31 juillet. — Promenade vers midi du côté est, derrière la fabrique que j’avais faite le matin avec bonheur il y a huit ou dix jours. La chaleur et l’insipidité croissante de la vue ne m’ont pas permis d’aller plus loin.

Le soir encore vers la route de Saint-Loup ; je ne puis m’en rassasier. Le soir, le soleil est en face au lieu d'être derrière comme le matin ; en se couchant il dore les derniers plans sur les montagnes les plus élevées ; j’en ai fait un croquis.

Depuis quelques jours, mauvais temps froid et couvert.

J’attribue à cela un certain malaise.

Grande conversation avec Lenormant[460] jusqu’à dix heures à l’établissement.

1er août. — Le matin, meilleure disposition ; encore au chemin de Saint-Loup et fait un croquis que j’ai colorié dans la journée.

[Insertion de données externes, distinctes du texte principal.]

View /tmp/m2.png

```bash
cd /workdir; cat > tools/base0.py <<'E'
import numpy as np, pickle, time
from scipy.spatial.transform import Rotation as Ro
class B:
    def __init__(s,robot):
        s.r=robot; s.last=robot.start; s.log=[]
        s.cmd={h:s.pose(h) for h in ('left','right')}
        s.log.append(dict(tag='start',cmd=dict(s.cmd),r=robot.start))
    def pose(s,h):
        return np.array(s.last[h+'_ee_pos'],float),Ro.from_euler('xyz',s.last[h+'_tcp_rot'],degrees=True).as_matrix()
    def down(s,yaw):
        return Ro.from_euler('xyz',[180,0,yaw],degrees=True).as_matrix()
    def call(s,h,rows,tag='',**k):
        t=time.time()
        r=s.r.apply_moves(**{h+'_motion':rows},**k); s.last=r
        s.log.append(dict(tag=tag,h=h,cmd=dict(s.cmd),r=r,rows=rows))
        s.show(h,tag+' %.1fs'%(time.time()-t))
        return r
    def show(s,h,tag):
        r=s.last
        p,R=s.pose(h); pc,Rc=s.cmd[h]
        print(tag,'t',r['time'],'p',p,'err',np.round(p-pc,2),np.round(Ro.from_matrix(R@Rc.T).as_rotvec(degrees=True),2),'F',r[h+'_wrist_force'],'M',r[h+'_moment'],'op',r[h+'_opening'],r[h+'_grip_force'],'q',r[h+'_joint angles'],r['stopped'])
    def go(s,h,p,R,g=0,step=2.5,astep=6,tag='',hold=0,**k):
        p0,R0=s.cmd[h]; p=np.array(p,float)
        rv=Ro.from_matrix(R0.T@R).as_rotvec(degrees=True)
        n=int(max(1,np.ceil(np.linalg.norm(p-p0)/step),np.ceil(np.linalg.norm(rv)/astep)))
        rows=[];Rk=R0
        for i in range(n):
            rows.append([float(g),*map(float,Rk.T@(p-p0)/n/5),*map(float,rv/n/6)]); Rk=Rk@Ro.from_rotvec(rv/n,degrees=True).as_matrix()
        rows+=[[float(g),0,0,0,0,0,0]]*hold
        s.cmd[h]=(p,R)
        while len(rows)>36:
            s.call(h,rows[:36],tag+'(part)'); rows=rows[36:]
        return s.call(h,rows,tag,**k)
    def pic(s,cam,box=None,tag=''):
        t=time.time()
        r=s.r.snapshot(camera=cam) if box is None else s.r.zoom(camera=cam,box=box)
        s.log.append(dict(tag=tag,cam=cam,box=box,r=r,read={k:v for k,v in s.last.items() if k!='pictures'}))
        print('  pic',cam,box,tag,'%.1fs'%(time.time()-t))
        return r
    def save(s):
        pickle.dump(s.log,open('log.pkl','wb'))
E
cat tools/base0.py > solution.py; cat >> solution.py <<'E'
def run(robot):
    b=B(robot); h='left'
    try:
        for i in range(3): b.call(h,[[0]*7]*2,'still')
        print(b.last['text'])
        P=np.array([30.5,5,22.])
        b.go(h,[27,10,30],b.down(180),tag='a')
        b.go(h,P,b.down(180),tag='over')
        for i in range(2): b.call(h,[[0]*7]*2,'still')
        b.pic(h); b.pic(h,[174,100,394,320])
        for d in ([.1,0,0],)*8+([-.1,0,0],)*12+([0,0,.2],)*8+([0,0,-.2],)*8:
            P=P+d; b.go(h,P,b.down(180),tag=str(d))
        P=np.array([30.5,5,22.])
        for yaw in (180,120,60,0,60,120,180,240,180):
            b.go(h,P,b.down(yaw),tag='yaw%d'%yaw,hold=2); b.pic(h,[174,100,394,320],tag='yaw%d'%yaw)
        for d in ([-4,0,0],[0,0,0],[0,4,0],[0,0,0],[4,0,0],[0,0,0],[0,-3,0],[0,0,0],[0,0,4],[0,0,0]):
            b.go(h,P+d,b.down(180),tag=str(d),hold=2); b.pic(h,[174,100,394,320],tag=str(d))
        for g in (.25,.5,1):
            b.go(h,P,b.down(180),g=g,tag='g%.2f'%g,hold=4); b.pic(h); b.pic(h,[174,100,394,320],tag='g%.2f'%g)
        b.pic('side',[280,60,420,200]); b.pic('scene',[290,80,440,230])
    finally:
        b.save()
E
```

2 août. — Après dîner, une des plus délicieuses promenades que j’aie faites ici : j’étais dispos, l’esprit tranquille, tout me charmait. J’ai fait un croquis de la ferme Jacquot et, plus haut sur la route près de la table ronde de pierre, une vue générale de la vallée[461]. Admiré encore le fond sauvage avec bouleaux, sources et rochers.

Je ne pouvais m’arracher à tout cela : quel charme grandiose ! Et personne près de moi n’y prenait garde. Je rencontrais à chaque instant des groupes : les hommes ne s’entretenaient que d’argent ; je l’ai remarqué.

Revenu lentement achever la soirée à l’établissement. J’y trouve Mme Marbouty[462] ; conversation jusqu’à dix heures passées. Elle a des révélations : un esprit lui parle et lui dicte des choses merveilleuses. Cet esprit lui a appris à guérir sa mère qui a quatre-vingt-deux ans et qui était dans un état désespéré. Je lui ai demandé pourquoi elle ne profitait pas du même moyen pour se guérir elle-même ; je ne sais ce qu’elle m’a répondu. J’ai rendez-vous avec elle après déjeuner demain pour savoir ce que lui a dicté son génie. Elle est tout étonnée que je n’aie pas aussi des révélations.

3 août. — Mon voisin de table me dit que M. Lhéritier[463] dit à un malade agité ou surexcité par le bain : « Ne le prenez que de trois quarts d’heure ou d’une demi-heure. »

M. Turck[464], au contraire, dit dans un cas analogue : « Prenez trois heures de bain. »

Champrosay, 11 août. — Parti de Paris pour Champrosay.

Je ne suis pas encore content de ma santé. Je n’ose me remettre à l'église[465].

Parti à onze heures. Je fais route avec Revenaz[466] et un de ses amis. Nous traversons la plaine par la chaleur la plus intense.

12 août. — Je sors à six heures du matin par la campagne. Délicieuse promenade. Je vais au bord de la rivière et fais un croquis vers la cabane de Degoty. Je rapporte un faisceau de nénufars et de sagittaires ; je patauge pendant près d’une heure sur les bords glaiseux de la rivière avec délices pour conquérir ces pauvres plantes. Cette débauche me rappelle Charenton, l’enfance, la pêche à la ligne !… Je rentre brûlé.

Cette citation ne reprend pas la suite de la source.